Whether you’re a seasoned Detection Engineer or just starting to build out your SIEM, there comes a point where you need to ask yourself: “Is this Detection valuable?”
If you’re a seasoned vet, you could probably make a quick audit of the detection logic and some alerts and come back with definitive yes or no after a few minutes.
But if you’re not, it could be difficult to give a yes or no with conviction. How does this detection fit into my overall SIEM coverage? Is it tuned correctly? Am I sure this is valuable..?
So, what exactly is it in a detection that makes you say “yup, this is in a good place” or “nope, this needs improvement”?

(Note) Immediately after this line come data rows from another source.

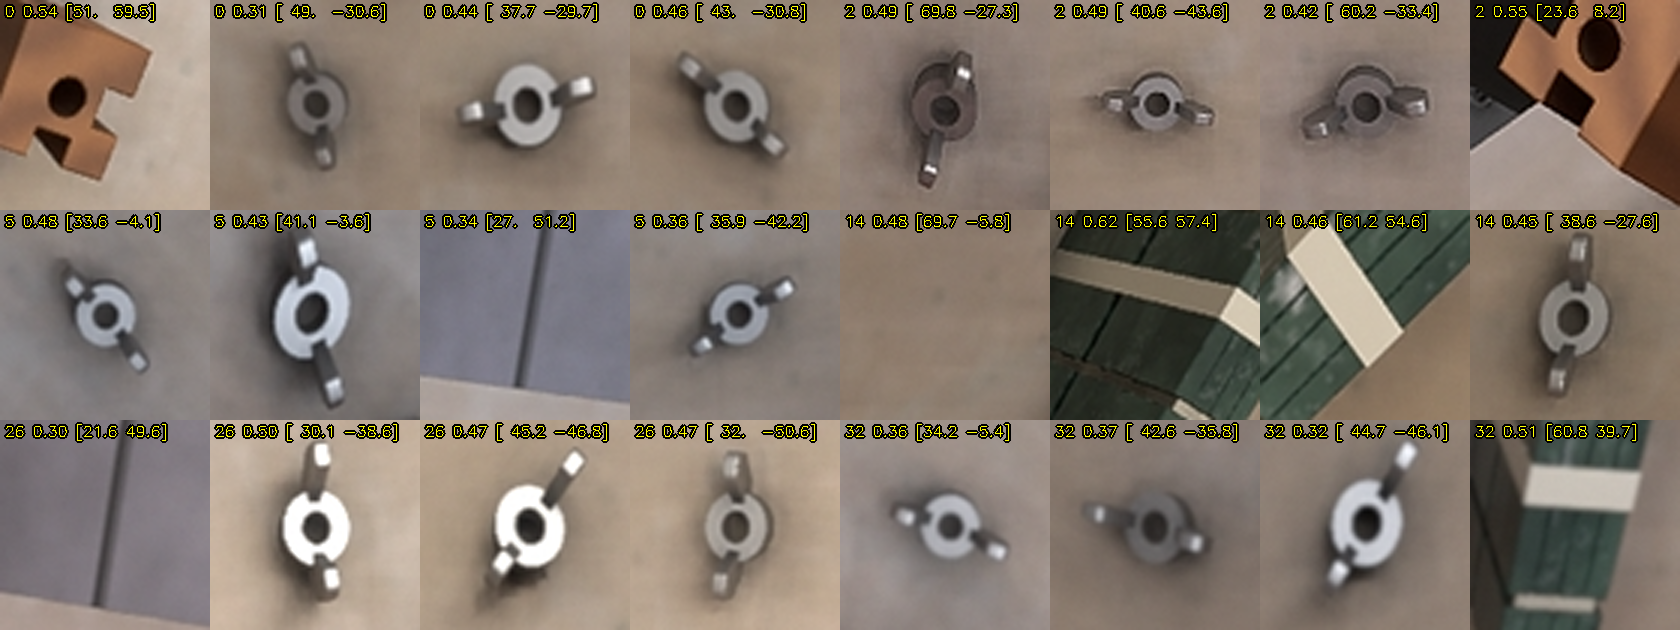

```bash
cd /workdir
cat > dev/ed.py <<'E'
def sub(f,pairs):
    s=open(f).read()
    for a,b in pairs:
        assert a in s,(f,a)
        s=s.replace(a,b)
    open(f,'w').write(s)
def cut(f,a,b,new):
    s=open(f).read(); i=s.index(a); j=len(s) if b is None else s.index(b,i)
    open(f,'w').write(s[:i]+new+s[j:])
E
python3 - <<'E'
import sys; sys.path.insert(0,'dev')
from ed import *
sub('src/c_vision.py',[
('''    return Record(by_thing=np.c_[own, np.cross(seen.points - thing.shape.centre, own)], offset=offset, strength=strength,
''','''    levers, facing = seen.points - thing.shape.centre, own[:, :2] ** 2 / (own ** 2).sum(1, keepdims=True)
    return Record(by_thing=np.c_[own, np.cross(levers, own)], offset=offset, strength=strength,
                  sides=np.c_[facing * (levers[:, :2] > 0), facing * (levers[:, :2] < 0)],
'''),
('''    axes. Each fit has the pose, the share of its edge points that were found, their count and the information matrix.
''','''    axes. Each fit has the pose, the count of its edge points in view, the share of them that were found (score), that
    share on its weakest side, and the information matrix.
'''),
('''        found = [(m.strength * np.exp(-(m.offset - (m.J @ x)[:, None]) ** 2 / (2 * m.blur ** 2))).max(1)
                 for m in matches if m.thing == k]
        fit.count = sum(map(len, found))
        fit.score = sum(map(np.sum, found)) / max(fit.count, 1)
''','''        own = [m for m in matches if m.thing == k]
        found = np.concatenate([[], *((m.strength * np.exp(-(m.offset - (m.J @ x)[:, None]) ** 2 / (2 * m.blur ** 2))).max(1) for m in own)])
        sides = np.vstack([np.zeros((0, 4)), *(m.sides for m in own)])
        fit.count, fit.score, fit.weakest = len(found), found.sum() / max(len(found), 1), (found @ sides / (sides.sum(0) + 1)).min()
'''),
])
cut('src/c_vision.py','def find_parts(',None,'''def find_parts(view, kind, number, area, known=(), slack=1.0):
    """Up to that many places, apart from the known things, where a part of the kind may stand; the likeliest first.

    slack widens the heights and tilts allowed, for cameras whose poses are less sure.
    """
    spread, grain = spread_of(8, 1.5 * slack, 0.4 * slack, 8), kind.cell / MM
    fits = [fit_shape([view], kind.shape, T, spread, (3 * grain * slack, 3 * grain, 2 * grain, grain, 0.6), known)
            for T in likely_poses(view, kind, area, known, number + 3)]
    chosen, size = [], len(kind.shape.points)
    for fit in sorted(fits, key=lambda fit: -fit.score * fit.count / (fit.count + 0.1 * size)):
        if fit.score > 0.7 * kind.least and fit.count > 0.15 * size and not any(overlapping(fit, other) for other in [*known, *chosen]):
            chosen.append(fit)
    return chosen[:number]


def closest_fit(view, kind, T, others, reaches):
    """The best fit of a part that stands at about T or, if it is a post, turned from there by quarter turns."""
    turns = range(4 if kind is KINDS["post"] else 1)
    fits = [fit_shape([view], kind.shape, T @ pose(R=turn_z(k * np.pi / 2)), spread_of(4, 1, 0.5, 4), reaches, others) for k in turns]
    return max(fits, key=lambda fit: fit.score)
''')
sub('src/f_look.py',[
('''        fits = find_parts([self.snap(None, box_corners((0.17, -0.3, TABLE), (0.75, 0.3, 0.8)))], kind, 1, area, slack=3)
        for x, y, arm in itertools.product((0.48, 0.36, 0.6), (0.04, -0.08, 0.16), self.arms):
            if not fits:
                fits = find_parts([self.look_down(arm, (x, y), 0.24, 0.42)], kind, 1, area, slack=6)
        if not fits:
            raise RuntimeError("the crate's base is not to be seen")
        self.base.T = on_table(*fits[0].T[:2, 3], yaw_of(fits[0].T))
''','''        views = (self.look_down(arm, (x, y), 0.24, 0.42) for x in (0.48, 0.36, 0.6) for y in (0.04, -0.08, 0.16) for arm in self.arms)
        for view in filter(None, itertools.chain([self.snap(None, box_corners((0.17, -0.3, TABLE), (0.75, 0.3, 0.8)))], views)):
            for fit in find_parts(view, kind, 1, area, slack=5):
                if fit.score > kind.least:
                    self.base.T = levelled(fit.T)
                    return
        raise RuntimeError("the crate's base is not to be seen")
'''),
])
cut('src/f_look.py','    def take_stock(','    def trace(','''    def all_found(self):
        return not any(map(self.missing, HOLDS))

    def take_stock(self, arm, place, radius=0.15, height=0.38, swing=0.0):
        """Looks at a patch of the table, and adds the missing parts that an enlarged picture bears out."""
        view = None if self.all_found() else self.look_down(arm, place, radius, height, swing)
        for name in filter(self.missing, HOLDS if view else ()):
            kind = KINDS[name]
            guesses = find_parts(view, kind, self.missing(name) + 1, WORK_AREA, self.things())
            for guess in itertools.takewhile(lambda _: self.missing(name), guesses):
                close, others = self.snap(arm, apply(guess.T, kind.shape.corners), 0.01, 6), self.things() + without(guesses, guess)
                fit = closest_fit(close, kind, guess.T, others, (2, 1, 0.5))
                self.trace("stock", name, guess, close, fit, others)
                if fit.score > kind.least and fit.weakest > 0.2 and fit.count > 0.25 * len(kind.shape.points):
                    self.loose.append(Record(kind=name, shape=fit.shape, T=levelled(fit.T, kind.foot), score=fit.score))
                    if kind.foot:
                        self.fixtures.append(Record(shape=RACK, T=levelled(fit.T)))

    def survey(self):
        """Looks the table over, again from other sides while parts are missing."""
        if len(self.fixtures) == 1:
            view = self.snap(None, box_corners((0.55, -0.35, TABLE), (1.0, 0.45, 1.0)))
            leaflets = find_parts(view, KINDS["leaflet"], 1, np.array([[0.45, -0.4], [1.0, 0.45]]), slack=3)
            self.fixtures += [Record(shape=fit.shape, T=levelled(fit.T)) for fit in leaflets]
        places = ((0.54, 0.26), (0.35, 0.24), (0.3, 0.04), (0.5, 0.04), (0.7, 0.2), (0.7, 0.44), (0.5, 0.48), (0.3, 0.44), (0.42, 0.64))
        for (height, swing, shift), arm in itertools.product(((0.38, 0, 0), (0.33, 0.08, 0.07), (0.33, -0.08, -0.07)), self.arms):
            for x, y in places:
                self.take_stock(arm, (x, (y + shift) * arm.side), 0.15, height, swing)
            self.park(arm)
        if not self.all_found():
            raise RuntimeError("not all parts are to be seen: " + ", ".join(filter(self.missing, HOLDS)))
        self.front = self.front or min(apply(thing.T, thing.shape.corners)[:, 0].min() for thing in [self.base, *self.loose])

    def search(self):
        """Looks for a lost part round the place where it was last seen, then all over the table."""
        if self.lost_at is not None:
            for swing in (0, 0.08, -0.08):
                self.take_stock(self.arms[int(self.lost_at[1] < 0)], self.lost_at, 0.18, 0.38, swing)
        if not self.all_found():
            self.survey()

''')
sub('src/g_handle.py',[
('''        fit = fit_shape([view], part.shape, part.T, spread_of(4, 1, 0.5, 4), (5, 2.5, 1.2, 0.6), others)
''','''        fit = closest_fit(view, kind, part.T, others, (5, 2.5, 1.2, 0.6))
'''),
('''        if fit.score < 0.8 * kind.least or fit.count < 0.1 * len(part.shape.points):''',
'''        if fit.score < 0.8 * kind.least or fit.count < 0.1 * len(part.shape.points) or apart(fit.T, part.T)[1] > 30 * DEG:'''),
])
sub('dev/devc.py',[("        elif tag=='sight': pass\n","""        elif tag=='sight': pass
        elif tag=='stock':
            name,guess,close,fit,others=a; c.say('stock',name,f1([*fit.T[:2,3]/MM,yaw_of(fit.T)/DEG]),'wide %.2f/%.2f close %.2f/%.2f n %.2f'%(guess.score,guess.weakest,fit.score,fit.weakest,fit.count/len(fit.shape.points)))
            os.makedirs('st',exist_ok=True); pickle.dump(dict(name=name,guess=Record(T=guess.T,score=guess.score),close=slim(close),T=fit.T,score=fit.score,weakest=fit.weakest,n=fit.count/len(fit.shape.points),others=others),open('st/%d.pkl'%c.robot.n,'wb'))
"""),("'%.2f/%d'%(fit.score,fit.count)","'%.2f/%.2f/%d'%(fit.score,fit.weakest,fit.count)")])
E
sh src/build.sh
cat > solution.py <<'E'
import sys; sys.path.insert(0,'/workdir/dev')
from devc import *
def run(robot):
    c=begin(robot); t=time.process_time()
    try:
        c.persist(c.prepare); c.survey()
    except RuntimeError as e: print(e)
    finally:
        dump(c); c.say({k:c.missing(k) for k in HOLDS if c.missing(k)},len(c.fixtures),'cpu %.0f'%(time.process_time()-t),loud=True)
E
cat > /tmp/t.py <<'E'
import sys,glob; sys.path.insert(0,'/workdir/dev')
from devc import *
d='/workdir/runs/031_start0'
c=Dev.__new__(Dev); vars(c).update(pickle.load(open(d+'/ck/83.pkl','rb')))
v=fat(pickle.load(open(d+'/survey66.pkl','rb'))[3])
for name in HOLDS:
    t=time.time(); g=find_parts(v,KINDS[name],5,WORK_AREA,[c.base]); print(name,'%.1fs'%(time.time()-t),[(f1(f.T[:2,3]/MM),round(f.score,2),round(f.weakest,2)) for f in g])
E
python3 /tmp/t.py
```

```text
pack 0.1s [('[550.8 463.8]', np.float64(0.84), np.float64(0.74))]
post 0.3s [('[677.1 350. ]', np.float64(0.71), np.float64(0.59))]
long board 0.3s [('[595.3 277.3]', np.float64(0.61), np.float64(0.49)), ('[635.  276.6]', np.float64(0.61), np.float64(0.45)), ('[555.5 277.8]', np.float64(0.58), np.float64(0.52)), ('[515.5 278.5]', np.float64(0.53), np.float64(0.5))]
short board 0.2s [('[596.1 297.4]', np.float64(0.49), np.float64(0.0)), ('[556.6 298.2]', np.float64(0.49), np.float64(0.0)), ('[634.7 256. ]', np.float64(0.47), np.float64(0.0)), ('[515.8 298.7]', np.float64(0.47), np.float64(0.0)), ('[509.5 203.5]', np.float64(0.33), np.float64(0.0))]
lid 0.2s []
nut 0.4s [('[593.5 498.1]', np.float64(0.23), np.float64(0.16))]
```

From a high level, there’s quite a lot of things to consider:
Is the coverage niche enough where it’s not too broad, but not too narrow?
Is the logic tailored correctly to my environment?
Is the detection architecture resilient over time?
Are there false positives? How many? What is the cause?
What is the labor cost associated with each alert that comes in?
Is the alert actionable?
That’s a lot, and even these questions are just the tip of the iceberg.
When it comes down to it, whether a detection is “good” or not is both subjective and objective.
High level analytics can give you some basic information from a glance, but a detection audit truly requires a human look.
It’s even hard to have AI tell you whether the detection is “good” or “bad” as it would require a plethora of historical alerts, analyst comments, trends, a backlog of improvements made through the detection’s lifecycle, and likely even more!
So what are the pieces I look at that are quantifiable? This is my mental checklist I run through when auditing a detection.
Visibility
Does this provide accurate visibility of the system?
It’s essential to make sure the detection logic captures the right activity for the use case. This requires the detection engineer to have a deep understanding of the logs in order to filter out noise vs value.
Am I looking for the right activity?
Piggy-backing on the previous question, a deep understanding of logs means understanding the ins and outs of the different log type. Within systems, there can be events that have similar names with minute differences. It’s important to gain an understanding of what each one is - which can require some manual testing and actually reading the documentation.
Actionable
Can I take action on this alert?
It’s important to provide all the relevant information needed for a SOC analyst to investigate an alert from a glance. Make it as easy as possible to identify important artifacts - Your future self will thank you.
Is it easy to understand how to triage this alert?
As your detection suite grows, you’ll likely forget how to triage some of the less frequent alerts. Make actionable steps easy to infer or provide links to a runbooks.
Is it easy to understand what to investigate?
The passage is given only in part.